The dollar attracted good support at the end of last week, with cable drifting back down to the $1.39 level and EUR/USD pushing back away from the $1.19 threshold. There was no fundamental driver of the move, though we had highlighted earlier in the week that we believed that the emergence of greenback weakness following the Fed meeting on Wednesday night looked overdone and appeared to be exacerbated by month-end flows. The central bank is clearly in no rush to taper its asset purchase programme, but is becoming incrementally more hawkish. In April, Chair Powell was guiding that it was not appropriate to discuss tapering, whereas last week we heard that the economy had made progress toward the goals set out for tapering. We forecast that the process will begin in Q122, but acknowledge that risks are tilted toward an earlier start date.
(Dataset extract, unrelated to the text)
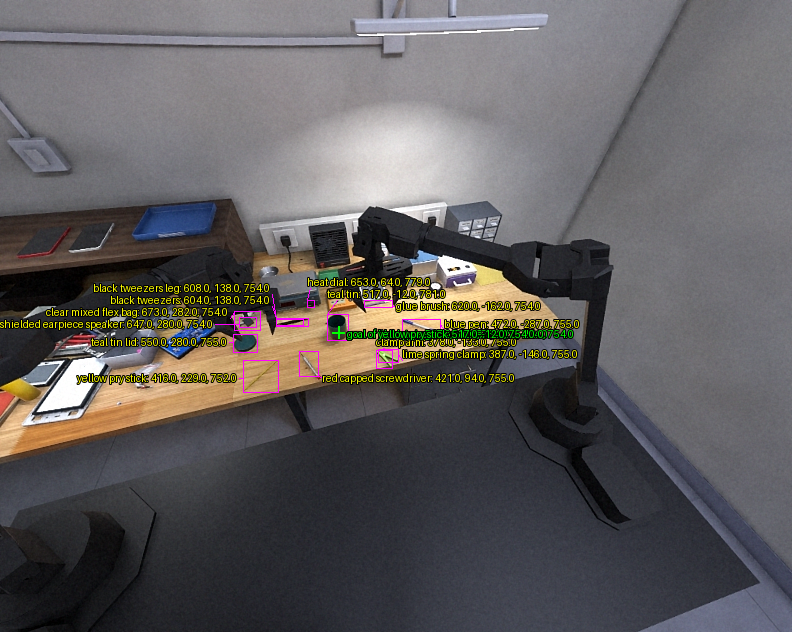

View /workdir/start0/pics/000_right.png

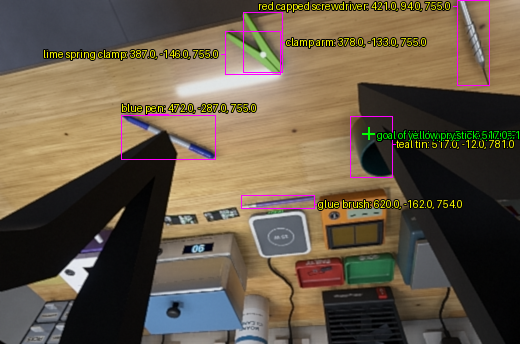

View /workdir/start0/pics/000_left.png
The highlight of a busy US macro schedule this week will be the release of the US employment report for June, which will attract added attention given that the Fed has guided that a sluggish labour market recovery is the main factor behind its reluctance to remove policy supports at this stage. Consensus anticipates a +900k rise in non-farm payrolls and a print close to or above this level could see the dollar make decent gains. However, the persistence of the pandemic and the availability of enhanced jobless benefits in many states will act as headwinds to labour supply. Earlier in the week, the ISM business surveys (manufacturing index due today) for July will be looked to for evidence of how a rise in US Covid-19 cases and ongoing supply chain issues are impacting activity, with the data expected to point to a modest easing of growth.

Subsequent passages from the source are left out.